Изменить размер шрифта - +
Все вскочили на ноги, Сандра аплодировала, топала ногами и кричала «браво» с таким энтузиазмом, что люди вокруг тепло улыбались.

Выйдя из зала, они зашли в ресторан и поужинали. Сандра постепенно остывала от лихорадочного возбуждения, ее оживленный щебет сменился заметной вялостью и сонливостью.

В гостиничном номере девочка поторопилась переодеться, чтобы поскорее забраться в постель. Но все же она не забыла попрощаться с Эвелин, а отца крепко обняла за шею и забормотала бессвязные слова благодарности, целуя его в щеки и радостно смеясь. Когда Томас Айвор все-таки отправил ее спать, Сандра перед уходом произнесла маленькую речь:

— Я знаю, как много ты, папа, делаешь для меня. Я этого никогда не забуду. Ты будешь гордиться мной, я обещаю!

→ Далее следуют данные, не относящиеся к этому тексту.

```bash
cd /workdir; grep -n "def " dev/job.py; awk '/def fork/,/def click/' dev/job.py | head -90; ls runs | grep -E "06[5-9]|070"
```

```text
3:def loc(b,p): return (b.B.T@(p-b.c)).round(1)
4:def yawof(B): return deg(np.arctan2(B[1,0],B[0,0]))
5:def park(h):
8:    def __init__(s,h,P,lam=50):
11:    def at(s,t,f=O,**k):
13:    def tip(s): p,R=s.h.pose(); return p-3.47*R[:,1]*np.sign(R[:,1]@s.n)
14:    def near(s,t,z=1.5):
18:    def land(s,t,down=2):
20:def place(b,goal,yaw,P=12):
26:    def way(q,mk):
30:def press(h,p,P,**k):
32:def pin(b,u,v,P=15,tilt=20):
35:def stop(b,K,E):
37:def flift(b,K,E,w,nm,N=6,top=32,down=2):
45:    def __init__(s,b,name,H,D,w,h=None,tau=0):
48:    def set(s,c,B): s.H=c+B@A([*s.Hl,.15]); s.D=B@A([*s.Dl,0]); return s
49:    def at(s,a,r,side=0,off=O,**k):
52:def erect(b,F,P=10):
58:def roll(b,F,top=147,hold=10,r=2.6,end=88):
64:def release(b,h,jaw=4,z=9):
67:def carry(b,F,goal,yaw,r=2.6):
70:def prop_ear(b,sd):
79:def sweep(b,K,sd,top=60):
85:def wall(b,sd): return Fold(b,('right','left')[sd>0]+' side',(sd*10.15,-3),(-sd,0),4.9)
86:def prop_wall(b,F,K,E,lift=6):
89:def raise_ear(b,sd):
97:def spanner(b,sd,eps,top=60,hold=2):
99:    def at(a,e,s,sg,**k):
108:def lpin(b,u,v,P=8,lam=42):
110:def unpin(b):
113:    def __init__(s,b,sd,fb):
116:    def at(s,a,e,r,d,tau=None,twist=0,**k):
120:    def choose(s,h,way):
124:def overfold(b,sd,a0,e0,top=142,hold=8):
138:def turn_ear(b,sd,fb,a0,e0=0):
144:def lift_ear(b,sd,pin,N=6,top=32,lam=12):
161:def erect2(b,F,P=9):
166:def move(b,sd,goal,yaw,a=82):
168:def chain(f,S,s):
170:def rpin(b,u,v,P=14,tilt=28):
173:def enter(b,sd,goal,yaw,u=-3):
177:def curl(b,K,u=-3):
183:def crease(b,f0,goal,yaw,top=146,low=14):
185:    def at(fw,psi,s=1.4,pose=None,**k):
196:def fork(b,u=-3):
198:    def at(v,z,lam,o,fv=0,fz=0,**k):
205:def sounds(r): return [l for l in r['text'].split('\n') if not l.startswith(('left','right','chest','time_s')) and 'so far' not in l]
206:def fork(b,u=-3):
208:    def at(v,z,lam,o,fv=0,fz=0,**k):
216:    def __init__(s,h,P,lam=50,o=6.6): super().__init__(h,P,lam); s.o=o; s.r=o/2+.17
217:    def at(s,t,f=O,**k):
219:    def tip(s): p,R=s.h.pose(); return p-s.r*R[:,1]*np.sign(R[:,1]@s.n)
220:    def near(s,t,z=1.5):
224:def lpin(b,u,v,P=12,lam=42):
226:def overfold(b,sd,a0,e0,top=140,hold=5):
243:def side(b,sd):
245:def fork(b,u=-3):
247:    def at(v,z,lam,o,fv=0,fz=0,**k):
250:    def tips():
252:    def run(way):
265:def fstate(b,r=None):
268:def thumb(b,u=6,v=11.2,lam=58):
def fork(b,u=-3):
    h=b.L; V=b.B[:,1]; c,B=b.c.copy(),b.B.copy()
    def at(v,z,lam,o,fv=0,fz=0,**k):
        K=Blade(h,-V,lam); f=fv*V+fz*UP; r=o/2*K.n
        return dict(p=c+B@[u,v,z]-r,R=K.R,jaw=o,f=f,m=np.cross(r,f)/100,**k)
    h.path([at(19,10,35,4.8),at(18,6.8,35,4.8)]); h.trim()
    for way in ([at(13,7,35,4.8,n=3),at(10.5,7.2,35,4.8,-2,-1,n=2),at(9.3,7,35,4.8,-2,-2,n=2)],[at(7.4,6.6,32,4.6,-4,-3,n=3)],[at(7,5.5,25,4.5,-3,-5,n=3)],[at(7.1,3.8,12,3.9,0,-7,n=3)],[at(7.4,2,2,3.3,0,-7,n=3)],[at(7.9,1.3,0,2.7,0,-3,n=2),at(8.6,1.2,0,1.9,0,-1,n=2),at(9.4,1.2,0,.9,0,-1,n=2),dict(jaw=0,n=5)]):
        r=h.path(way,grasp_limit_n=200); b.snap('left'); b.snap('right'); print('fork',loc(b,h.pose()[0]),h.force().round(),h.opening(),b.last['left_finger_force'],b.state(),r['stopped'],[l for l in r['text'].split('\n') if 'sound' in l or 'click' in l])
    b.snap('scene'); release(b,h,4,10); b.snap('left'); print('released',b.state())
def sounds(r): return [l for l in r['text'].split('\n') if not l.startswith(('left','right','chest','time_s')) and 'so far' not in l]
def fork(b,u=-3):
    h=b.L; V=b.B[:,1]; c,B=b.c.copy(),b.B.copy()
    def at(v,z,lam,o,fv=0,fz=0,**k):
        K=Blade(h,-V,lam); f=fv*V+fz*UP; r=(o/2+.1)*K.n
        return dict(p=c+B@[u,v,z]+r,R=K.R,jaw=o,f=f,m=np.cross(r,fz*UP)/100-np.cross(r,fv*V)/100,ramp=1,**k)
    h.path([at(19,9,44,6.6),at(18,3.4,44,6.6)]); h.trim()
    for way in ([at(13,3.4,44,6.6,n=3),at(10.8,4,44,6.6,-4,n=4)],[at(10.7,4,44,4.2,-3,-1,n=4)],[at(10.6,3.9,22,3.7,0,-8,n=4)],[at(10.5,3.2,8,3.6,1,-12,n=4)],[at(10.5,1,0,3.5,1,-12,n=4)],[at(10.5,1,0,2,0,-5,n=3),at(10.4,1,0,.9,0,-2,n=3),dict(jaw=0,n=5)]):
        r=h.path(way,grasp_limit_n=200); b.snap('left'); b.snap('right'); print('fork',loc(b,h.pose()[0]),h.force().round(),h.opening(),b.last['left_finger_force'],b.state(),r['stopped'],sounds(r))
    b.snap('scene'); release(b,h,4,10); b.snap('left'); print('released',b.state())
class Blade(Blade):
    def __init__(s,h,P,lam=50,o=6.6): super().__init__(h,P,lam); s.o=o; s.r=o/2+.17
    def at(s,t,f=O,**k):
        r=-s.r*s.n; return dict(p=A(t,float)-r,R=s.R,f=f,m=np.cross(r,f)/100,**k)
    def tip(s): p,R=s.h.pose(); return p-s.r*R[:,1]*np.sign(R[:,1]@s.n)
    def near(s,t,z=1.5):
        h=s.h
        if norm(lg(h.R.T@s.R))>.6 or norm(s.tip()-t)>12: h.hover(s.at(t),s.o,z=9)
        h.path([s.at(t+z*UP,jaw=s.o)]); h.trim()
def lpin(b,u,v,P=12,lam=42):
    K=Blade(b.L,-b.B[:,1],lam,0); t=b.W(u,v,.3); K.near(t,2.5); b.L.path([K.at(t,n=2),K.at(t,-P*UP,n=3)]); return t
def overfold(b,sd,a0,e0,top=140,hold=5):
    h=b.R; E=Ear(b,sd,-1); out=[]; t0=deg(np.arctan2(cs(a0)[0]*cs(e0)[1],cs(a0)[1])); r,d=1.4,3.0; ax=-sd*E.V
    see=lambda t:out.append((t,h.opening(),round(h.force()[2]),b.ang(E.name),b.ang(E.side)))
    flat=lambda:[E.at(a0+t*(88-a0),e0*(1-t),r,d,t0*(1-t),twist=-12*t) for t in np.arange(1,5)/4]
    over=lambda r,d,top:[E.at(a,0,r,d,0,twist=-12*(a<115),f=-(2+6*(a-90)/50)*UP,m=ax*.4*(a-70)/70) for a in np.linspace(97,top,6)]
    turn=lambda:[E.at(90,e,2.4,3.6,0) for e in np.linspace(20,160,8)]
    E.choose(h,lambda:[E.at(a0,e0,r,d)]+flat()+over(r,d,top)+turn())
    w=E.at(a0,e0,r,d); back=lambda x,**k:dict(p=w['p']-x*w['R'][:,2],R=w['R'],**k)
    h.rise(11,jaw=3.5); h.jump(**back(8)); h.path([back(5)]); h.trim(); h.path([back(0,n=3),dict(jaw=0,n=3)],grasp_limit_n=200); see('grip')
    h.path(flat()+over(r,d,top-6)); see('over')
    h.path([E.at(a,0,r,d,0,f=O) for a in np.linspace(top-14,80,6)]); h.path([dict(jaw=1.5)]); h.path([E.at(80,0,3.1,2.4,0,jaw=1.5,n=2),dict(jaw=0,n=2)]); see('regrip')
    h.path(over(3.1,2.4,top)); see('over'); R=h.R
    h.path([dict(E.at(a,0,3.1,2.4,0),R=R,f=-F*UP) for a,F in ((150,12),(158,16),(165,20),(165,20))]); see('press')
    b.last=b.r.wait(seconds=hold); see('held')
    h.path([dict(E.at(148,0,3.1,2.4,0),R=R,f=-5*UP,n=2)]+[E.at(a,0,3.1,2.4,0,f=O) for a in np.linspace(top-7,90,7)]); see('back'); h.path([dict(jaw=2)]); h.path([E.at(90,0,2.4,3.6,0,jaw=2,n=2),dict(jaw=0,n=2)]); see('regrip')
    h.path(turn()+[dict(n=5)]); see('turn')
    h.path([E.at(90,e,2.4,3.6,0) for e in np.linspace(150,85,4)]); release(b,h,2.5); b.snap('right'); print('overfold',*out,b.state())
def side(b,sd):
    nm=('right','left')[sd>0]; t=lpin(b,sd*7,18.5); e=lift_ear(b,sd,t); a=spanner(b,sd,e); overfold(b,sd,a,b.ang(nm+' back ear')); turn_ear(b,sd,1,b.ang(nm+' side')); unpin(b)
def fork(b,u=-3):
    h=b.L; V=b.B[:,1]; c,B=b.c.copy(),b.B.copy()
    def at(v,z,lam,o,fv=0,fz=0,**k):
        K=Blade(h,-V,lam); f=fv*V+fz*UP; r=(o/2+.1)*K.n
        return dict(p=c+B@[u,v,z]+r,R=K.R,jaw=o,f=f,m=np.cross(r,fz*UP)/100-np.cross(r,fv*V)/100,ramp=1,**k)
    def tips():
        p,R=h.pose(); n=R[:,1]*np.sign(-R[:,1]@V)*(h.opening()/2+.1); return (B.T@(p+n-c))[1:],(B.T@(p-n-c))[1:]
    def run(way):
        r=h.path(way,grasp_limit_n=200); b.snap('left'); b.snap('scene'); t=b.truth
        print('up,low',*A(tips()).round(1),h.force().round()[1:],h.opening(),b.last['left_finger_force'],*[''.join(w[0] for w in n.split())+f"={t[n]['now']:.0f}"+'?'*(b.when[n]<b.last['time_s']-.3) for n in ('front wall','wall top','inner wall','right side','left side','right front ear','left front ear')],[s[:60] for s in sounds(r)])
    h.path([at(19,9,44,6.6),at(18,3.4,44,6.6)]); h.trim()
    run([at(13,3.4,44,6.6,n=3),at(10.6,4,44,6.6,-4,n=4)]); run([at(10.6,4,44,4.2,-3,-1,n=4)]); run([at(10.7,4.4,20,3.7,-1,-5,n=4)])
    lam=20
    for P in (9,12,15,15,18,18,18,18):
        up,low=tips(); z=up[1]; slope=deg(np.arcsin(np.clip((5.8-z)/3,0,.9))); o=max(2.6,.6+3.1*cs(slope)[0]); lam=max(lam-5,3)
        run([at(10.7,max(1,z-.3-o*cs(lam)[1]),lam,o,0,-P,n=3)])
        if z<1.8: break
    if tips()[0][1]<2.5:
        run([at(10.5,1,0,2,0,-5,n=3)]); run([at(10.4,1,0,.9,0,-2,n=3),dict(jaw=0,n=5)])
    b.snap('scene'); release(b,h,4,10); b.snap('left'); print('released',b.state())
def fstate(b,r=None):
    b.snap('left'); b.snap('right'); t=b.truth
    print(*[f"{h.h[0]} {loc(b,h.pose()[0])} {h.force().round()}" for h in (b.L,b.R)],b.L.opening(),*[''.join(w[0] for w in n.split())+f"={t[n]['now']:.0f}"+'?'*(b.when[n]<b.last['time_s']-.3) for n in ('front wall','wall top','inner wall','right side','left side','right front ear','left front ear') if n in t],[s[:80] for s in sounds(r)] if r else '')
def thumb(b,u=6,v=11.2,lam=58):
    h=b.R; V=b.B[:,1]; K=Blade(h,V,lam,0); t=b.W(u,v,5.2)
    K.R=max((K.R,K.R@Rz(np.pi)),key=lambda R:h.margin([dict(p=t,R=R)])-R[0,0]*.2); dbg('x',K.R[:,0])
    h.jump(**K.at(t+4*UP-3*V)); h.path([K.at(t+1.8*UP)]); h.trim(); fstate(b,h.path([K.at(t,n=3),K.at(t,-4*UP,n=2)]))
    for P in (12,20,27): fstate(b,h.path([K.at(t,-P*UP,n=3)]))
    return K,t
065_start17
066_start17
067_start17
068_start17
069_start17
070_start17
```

— Я верю, — серьезно ответил Томас Айвор. — Ты пригласишь меня на свой первый концерт в Карнеги Холл, и я принесу тебе самый красивый букет цветов.

Сандра засмеялась, вытерев ладошкой непрошенные слезы.

— А теперь спать! — приказал Томас Айвор — Бегом в постель, и до утра — ни одного слова! Завтра рано вставать, завтрак я уже заказал.

Дверь в спальню закрылась, но Томас остался стоять в задумчивости посреди комнаты, опустив голову.

— Я знаю, что прошлое нельзя ни вернуть, ни изменить, но как я жалею о том, что прошло мимо меня! — хрипло заговорил он. — Я ненавижу себя за беззаботность, из-за которой я не видел ее первых шагов, ее лица, когда она только начинала учиться музыке… И теперь другой человек, которого она, очевидно, любит, раз называет папой, — ее каждодневный отец, занимает важное место в ее жизни…

— Не вините себя, — возразила ему Эвелин. — Каждый из нас делает ошибки, особенно в юности.

— Все? — Томас Айвор поднял голову. — Вы тоже делали непростительные ошибки в юности? — Это было сказано с такой болью, что Эвелин поспешила открыться ему.

— Я вступила в связь с мужчиной, считая, что он любит меня по-настоящему. Но я ему быстро наскучила, как в постели, так и во всех других отношениях. Его интерес ко мне остыл, и он предпочел более жизнерадостную и яркую Глорию…

— А! — Томас Айвор так резко повернулся к ней, что Эвелин вздрогнула от неожиданности. — Вы с Глорией оказались соперницами? — Он подошел к бару и достал из него бутылку виски.

— Нет. Я отказала Грегори, и Глория подобрала его.

— Налить немного? — спросил Айвор, доставая бокал для Эвелин.

— Я еще чувствую действие кофе, который пила за ужином, — отказалась она. — Не стоит искусственно возбуждать себя.

Томас Айвор поднес бокал ко рту, но, услышав ее слова, поставил его на подоконник.

— Пожалуй, вы правы. Естественное возбуждение предпочтительнее. Это дает значительно большее удовлетворение.

Он снял уже расстегнутый пиджак, со вздохом удовлетворения развязал черный шелковый галстук, сдернул его с шеи и швырнул на мягкий диван. Потом он слегка потянулся — высокий, широкоплечий, немного взлохмаченный, — и выжидательно посмотрел на хрупкую женщину, замершую в углу.

— Вам не трудно мне помочь? — Томас Айвор медленно подошел к Эвелин. — Воротничок такой тесный, а пуговицы такие маленькие, что мои неуклюжие пальцы не справляются.

Он стоял, терпеливо ожидая, нелепо растопырив пальцы, и Эвелин пришлось, после минутного колебания, подойти к нему и, поднявшись на цыпочки, выполнить не слишком деликатную просьбу. Он говорил правду, пуговицы были крошечными, ей тоже было неудобно их расстегивать; она уперлась рукой в его крепкую шею и так близко придвинулась к нему, что его особый, терпкий мужской запах вызвал у нее легкое головокружение.